For a complex reductive group $G$ and its Borel subgroup $B$, it seems to be well-known that the equivariant homology group $H^G_*(G/B\times G/B)$ forms a nil-Heck algebra
$$NH=\Bbbk[y_i,\partial_{j}]_{{1\leq i\leq n}\atop{1\leq j\leq n-1}}\big/\left<\begin{array}{c}
\partial_i\partial_{i+1}\partial_i=\partial_{i+1}\partial_{i}\partial_{i+1}\\
\partial_{i}\partial_j=\partial_j\partial_i, |i-j|\geq 2\\
\partial_i^2=0\end{array},\quad
\begin{array}{c}y_j\partial_j=\partial_j y_{j+1}\\
y_{j+1}\partial_j=\partial_j y_{j}\\
y_j\partial_i=\partial_iy_j, |i-j|\geq 2
\end{array}\right>$$
under convolution with the Schubert cells $X_w$ corresponding to the symbol $\partial_w$.

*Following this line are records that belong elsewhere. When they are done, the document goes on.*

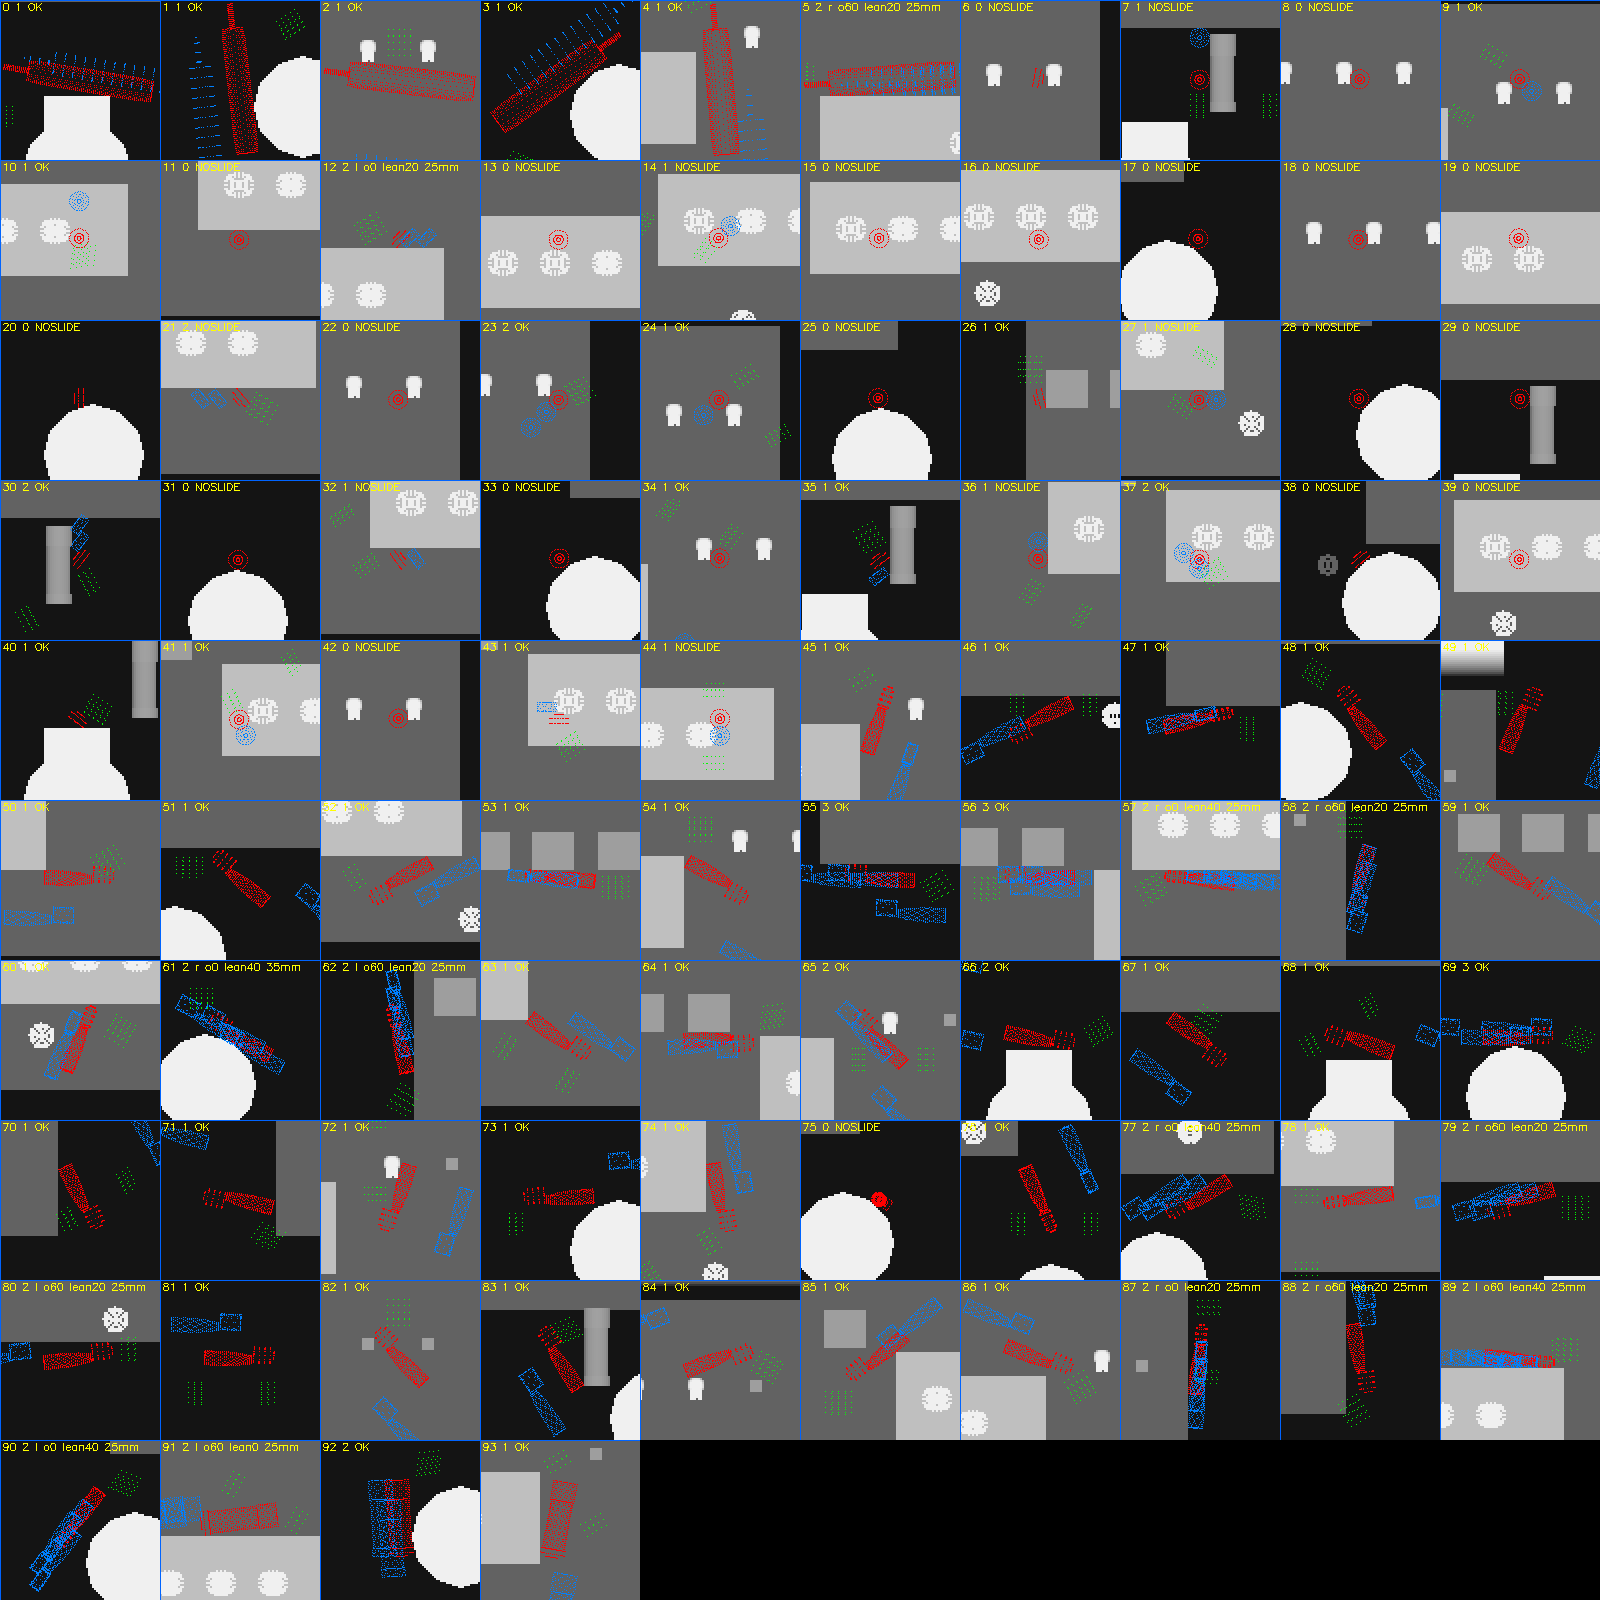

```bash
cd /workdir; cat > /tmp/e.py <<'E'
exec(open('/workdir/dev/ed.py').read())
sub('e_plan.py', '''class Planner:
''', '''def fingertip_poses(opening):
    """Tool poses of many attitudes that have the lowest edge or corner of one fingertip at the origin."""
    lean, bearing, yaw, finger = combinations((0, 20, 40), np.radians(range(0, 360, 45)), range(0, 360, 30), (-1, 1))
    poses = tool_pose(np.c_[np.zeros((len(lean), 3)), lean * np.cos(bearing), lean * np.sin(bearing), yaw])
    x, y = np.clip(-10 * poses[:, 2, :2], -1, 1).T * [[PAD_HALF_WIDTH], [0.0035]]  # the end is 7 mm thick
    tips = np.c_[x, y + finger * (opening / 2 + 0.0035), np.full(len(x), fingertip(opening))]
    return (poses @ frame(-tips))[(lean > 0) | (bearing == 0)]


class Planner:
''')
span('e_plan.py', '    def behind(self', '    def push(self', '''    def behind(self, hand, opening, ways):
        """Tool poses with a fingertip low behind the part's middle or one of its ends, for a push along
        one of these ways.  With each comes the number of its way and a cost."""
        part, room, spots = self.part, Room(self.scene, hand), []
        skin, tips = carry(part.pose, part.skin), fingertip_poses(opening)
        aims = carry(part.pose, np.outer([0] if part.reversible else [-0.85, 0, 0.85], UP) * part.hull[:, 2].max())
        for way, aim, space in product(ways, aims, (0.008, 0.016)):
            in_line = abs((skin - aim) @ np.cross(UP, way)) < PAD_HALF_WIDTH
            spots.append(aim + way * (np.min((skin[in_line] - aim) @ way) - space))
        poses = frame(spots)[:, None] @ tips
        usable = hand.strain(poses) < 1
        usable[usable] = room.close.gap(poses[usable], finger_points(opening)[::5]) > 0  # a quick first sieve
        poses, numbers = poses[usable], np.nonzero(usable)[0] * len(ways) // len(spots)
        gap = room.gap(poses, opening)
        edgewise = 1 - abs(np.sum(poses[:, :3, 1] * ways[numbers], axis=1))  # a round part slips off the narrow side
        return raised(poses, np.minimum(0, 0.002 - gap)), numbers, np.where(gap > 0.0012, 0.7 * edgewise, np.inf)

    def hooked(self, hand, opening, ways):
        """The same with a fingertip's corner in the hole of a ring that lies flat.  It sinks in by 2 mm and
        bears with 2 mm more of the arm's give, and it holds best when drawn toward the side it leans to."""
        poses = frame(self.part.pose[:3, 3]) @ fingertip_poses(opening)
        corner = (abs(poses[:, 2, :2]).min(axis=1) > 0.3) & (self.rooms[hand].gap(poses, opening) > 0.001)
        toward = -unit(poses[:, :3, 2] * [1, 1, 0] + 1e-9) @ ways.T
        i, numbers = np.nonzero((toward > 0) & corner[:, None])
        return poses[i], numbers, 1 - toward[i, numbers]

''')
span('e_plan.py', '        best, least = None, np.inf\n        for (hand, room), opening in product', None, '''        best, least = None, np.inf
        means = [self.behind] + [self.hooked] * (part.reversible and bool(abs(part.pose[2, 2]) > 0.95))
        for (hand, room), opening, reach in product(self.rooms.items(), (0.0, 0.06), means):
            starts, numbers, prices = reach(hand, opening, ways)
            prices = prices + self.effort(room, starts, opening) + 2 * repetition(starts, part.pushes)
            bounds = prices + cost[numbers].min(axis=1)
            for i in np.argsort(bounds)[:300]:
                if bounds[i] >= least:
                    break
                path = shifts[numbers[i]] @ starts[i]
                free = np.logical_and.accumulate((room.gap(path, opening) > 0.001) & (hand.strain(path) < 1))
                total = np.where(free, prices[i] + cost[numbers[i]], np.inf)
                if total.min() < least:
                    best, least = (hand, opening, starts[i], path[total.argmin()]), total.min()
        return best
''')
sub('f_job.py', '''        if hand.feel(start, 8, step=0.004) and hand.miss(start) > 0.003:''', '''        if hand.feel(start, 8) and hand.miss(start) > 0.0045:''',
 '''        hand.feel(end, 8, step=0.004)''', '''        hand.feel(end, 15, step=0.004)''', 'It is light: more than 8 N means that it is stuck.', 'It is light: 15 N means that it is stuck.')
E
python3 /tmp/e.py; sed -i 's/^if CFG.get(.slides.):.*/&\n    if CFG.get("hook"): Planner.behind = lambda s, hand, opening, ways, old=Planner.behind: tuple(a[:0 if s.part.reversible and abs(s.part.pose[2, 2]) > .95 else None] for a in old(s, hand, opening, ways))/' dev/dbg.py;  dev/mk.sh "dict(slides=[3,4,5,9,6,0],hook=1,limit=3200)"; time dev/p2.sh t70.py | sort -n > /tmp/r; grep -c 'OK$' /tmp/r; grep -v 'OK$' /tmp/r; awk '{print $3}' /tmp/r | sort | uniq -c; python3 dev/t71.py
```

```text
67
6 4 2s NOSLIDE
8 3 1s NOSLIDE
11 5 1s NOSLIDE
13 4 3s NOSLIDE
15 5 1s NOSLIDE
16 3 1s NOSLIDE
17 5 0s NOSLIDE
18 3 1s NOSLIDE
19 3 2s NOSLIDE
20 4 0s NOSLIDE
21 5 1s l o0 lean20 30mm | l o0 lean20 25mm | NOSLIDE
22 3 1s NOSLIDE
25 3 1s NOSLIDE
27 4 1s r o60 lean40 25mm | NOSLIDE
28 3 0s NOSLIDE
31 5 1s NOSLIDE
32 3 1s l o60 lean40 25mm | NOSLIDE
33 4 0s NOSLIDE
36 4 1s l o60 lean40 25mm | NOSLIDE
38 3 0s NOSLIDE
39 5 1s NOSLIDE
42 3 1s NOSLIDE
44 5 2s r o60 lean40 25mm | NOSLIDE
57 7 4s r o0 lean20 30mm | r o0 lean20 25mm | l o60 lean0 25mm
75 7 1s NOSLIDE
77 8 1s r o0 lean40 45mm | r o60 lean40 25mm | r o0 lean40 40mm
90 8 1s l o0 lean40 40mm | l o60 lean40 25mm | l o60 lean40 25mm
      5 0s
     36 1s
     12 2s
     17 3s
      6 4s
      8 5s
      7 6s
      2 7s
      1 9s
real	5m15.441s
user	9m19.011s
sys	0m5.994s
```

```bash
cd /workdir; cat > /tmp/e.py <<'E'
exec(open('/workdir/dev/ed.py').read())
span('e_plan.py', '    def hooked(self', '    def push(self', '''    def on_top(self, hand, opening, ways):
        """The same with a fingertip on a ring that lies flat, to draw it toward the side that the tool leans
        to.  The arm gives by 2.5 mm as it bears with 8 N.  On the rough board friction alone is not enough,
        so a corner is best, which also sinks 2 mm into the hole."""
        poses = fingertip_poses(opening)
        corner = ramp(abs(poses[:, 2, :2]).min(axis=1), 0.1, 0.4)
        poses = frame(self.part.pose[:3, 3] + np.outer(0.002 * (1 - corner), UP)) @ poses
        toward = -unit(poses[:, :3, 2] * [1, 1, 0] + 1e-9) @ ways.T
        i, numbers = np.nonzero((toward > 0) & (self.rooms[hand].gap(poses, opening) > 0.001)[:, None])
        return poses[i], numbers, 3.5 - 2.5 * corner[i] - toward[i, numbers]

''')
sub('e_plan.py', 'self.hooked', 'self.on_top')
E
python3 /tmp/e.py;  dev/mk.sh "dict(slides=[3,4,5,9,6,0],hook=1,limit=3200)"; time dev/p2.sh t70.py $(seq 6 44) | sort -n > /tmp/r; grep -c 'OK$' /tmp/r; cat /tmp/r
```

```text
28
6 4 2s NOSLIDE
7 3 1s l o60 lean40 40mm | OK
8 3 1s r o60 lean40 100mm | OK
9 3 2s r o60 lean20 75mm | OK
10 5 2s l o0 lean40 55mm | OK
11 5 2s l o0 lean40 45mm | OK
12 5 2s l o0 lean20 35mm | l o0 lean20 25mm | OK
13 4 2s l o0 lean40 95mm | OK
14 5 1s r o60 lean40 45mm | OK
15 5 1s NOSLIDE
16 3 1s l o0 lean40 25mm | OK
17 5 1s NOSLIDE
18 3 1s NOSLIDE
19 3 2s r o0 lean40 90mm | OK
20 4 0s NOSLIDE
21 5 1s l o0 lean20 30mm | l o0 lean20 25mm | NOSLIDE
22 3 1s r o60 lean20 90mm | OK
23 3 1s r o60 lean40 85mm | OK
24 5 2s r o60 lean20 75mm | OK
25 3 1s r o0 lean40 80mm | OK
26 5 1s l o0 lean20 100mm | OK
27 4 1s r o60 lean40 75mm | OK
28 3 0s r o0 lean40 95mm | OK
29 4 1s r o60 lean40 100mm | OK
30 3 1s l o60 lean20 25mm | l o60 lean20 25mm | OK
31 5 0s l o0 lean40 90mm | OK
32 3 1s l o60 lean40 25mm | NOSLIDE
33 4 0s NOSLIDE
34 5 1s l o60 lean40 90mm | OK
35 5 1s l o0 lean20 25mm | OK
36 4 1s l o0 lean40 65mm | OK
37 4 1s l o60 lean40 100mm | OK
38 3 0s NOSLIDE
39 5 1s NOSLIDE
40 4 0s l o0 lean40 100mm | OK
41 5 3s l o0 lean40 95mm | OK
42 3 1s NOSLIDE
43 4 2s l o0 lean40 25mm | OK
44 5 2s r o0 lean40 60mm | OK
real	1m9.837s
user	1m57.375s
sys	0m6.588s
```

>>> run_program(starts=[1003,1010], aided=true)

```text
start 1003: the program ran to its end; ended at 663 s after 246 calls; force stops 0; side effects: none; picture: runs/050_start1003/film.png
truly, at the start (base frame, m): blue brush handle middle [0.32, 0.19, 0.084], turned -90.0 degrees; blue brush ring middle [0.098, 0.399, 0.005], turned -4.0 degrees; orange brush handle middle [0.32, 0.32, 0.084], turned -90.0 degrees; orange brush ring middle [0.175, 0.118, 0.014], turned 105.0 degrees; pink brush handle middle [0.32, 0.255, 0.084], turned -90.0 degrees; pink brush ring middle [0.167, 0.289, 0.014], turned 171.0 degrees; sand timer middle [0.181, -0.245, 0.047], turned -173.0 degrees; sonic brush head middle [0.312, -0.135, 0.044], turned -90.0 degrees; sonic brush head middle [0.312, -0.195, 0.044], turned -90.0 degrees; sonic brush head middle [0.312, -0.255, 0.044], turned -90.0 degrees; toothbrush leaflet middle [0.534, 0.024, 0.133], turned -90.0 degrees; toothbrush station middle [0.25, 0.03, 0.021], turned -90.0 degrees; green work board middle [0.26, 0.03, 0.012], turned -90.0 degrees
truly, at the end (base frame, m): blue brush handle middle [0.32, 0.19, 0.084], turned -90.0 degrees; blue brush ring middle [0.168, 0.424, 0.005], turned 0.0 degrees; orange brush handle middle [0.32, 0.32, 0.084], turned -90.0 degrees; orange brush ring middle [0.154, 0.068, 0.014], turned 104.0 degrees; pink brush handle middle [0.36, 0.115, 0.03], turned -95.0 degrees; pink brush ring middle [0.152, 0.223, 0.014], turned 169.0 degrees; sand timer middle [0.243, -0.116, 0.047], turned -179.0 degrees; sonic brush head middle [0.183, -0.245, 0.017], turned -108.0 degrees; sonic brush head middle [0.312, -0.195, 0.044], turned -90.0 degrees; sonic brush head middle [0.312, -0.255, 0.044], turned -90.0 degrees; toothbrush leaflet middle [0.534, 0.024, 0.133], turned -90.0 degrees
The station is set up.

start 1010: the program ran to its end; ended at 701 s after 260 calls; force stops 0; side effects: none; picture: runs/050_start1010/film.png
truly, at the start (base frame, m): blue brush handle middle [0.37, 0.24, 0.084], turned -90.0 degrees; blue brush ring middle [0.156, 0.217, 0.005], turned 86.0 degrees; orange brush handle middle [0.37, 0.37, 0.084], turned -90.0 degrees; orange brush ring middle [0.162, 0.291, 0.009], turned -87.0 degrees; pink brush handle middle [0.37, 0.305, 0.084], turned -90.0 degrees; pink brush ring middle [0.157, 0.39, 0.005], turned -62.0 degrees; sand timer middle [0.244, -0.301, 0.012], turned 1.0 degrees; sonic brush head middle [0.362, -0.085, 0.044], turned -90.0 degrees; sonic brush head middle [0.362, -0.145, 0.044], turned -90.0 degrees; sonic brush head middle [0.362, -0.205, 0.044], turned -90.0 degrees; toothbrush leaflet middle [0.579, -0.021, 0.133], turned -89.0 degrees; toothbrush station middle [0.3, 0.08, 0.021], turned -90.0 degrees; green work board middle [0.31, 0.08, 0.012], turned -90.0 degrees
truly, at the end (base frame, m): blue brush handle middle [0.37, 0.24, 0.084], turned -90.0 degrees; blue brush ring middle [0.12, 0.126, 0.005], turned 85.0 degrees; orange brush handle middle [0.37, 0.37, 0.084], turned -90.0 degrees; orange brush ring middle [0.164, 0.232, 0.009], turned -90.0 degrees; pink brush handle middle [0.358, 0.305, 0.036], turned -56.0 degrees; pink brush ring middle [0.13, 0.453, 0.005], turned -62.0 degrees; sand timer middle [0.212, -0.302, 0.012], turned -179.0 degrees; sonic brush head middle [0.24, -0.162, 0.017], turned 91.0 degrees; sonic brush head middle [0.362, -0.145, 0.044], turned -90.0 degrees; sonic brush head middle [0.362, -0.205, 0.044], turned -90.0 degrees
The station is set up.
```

But I did not find any reference for this fact even for the definition of convolution. I only saw the usual homology (Borel--Moore homology) version and the K-theory version in *Representation Theory and Complex Geometry* by Neil ChrissVictor Ginzburg. Besides, they refer without proofs. Maybe it can be defined by sheaf theory, but then how to compute with the Schubert cells? Since $H_G(G/B\times G/B)=H_T(G/T)$, it has Schubert cells.
In the cohomology case, we can define the convolution in a proper way to be
$$H^*_G(B\times A)\times H^*_G(C\times B)\stackrel{p_1^*\otimes p_3^*}\longrightarrow H_G^*(C\times B\times A)\otimes H_G^*(C\times B\times A)\stackrel{\smile}\longrightarrow H_G^*(C\times B\times A)\stackrel{(p_2)_*}\longrightarrow H_G^*(C\times A)$$
The last map is the Gysin push forward when $B$ is smooth compact. The problem of homology is that there is no intersection product for $EG\times_G C\times B\times A$ since it is infinite dimensional. Moreover when I compute the convolution over equivariant cohomology, it does not give the a proper isomorphism $H_G^*(G/B\times G/B)\to NH$.
My question is, are there any references for the fact that $H^G_*(G/B\times G/B)\cong NH$ under convolution and references for the definition of convolution algebra in equivariant homology? Further I also wonder if there is an isomorphism between cohomology?